Virgin Australia has unveiled a relaunch plan under its new owner Bain Capital.

As part of the new plan, the airline will operate only Boeing 737s, cut 3,000 jobs, and scrap its low-cost carrier Tigerair. 

The airline, which went into voluntary administration in April, was bought by US private equity group Bain Capital in June.  

Virgin Australia said in a statement that it plans to become “stronger, more profitable and competitive” airline as it exits voluntary administration.
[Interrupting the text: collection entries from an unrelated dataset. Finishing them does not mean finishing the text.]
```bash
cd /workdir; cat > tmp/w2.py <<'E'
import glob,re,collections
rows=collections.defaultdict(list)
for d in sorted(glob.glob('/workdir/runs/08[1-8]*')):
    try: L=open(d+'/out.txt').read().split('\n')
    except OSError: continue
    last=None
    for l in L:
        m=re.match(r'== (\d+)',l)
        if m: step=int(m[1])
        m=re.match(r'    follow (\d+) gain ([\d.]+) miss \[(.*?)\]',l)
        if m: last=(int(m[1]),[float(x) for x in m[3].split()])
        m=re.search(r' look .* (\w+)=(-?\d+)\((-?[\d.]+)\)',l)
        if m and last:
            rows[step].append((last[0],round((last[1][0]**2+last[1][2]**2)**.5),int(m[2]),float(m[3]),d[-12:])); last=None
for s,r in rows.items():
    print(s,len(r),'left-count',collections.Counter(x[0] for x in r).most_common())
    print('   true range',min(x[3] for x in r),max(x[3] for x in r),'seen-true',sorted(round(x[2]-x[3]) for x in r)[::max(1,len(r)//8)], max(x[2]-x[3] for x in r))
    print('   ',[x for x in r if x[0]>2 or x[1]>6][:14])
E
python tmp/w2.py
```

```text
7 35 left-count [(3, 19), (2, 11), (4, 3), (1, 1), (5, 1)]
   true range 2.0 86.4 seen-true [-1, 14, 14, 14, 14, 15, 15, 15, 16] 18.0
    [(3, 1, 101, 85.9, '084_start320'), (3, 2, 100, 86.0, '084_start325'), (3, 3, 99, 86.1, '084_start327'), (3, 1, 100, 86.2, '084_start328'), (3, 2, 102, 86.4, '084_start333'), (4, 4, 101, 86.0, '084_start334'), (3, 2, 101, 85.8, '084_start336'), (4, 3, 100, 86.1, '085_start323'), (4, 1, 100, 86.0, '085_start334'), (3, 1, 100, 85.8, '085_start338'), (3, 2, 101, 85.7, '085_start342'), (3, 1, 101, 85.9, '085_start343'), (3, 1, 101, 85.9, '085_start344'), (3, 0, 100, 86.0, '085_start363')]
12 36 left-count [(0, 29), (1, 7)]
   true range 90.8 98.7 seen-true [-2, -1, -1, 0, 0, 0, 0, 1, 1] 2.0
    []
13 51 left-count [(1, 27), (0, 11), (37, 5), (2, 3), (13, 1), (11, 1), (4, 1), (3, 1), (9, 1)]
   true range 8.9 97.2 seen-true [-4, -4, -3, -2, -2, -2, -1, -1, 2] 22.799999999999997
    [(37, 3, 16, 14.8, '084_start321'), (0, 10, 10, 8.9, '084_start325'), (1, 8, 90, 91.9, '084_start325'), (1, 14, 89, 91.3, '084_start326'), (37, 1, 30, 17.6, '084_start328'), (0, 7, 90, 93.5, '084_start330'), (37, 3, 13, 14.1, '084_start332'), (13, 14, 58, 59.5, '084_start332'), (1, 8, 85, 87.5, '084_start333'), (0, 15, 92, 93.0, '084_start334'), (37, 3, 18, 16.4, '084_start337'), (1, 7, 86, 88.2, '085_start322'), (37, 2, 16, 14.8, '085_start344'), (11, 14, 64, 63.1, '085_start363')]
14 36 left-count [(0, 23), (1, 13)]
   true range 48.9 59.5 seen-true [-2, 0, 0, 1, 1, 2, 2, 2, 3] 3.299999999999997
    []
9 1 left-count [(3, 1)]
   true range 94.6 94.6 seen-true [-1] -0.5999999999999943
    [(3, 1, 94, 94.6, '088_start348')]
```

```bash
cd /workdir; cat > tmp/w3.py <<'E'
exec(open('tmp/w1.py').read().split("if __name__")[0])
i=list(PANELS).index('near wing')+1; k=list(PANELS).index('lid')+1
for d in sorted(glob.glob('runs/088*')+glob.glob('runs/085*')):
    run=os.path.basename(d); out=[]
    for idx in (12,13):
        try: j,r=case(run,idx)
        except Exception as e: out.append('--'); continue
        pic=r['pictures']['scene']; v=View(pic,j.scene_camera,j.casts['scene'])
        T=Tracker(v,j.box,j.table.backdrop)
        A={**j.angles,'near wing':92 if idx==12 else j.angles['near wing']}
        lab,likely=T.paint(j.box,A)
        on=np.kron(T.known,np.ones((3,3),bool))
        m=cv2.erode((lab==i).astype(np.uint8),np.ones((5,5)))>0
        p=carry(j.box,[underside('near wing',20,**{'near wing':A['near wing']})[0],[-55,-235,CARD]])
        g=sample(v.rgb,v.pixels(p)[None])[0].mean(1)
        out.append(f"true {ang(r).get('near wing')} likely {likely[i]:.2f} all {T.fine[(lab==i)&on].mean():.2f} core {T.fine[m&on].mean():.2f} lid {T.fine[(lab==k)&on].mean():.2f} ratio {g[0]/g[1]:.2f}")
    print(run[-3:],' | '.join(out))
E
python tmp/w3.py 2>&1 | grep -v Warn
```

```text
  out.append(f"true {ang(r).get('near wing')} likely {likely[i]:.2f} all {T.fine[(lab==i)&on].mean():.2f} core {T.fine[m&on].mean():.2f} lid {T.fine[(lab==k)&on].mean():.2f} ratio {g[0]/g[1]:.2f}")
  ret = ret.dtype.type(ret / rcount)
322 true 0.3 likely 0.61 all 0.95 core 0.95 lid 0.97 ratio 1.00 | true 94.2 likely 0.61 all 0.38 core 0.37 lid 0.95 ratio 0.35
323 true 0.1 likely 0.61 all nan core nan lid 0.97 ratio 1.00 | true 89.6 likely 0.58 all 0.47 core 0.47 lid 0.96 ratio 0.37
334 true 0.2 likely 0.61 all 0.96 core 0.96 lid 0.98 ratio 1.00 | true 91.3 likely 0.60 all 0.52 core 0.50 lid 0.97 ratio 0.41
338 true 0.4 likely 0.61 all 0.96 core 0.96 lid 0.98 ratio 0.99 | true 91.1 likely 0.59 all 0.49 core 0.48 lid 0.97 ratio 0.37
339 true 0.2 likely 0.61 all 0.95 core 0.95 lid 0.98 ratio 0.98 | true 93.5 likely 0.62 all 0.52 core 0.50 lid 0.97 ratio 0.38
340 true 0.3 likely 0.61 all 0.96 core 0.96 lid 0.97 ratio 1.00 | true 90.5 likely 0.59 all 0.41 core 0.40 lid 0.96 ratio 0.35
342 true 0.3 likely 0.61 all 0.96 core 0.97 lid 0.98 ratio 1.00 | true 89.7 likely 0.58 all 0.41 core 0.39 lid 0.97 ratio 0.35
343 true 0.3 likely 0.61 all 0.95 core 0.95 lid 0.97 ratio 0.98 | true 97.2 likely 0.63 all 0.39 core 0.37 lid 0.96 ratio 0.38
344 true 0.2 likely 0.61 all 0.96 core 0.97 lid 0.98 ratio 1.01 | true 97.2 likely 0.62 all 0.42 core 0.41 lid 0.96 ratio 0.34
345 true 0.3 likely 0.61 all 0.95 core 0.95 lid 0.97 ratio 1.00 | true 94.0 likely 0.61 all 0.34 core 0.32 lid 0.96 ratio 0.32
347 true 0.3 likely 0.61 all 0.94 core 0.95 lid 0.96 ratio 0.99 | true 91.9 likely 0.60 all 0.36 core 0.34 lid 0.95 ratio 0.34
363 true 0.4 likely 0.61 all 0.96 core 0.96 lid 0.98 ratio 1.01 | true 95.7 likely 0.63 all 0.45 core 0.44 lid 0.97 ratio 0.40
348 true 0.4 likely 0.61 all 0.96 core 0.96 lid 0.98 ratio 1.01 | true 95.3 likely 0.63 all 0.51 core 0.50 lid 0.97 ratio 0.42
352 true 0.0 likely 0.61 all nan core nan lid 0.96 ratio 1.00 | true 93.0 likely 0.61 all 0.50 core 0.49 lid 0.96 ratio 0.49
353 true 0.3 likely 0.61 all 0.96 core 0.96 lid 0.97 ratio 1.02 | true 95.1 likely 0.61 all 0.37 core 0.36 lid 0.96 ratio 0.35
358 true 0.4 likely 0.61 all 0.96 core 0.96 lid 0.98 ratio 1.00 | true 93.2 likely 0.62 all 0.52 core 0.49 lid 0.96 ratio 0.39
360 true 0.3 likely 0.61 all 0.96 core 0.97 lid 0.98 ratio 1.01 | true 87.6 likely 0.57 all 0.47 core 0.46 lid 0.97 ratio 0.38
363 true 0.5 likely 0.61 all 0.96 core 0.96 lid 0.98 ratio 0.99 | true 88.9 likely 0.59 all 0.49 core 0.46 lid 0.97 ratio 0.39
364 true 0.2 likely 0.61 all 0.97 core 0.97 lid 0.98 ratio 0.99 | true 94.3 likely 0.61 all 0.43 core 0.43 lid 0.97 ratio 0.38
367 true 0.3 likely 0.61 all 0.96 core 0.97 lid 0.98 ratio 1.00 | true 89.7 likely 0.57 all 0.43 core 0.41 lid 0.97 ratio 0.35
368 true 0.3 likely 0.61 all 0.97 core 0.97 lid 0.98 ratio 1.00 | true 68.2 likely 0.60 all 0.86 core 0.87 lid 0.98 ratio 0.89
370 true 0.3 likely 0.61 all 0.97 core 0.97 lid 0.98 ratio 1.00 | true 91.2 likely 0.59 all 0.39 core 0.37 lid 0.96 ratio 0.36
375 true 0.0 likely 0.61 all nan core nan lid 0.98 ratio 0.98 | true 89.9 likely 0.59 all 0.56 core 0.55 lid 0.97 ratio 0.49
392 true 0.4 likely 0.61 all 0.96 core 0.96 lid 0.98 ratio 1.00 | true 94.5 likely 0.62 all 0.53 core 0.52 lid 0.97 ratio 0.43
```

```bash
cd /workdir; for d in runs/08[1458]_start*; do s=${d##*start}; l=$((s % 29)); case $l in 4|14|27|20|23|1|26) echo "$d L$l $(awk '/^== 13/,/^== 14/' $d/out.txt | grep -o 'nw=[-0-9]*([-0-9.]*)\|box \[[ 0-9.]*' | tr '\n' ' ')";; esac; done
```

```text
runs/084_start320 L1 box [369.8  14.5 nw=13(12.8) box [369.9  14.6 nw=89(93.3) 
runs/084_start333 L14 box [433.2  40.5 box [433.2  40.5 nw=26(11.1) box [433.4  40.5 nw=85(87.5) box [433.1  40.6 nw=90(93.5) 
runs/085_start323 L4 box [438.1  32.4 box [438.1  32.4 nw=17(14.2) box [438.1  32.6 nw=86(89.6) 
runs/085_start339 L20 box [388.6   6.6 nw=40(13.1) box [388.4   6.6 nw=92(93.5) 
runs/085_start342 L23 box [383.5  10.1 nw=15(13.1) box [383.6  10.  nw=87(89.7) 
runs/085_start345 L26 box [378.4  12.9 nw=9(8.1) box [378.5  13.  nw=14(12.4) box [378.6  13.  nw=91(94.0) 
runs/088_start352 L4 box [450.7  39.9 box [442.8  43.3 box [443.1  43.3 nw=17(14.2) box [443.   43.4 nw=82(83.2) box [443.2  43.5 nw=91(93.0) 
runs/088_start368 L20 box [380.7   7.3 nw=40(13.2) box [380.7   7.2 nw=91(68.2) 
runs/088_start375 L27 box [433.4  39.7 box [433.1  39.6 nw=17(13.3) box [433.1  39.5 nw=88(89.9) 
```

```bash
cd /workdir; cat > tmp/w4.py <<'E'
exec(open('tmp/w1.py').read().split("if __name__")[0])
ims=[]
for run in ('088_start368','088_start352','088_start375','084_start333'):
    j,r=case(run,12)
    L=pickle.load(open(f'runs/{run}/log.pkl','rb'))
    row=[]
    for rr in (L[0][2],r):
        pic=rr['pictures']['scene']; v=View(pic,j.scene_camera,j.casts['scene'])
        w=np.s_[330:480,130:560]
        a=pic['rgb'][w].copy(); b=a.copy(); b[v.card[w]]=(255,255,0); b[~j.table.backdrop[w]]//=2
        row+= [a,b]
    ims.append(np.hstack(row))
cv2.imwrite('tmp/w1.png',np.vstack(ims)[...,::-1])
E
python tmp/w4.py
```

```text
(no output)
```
The Australian carrier says it will remove all of its ATR, Boeing 777, Airbus A330 and Tigerair Airbus A320 aircraft as it moves to an all-Boeing 737 fleet. The airline’s regional and charter fleet will remain. 

About 3,000 staff members will lose jobs under the new plan. Virgin Australia Group CEO and managing director Paul Scurrah said in a statement that the airline plans to employ around 6,000 people “when the market recovers, with aspirations for up to 8,000 in the future”.

Bain Capital’s plans for the airline will also see the end of of the Tigerair brand, which the airline says “will be discontinued in the market as there is not sufficient customer demand to support two carriers at this time”.

Tigerair Australia’s Air Operator Certificate (AOC) will be kept to support the option to operate an ultra-low-cost carrier in the future when the domestic market can support it, says the airline. 

Long-haul international flights will continue to be suspended until global travel demand recovers. The airline says “given current international travel restrictions”, it will continue to suspend flights to Los Angeles and Tokyo with the intention to restart flights and grow long-haul flights “when sufficient demand returns”.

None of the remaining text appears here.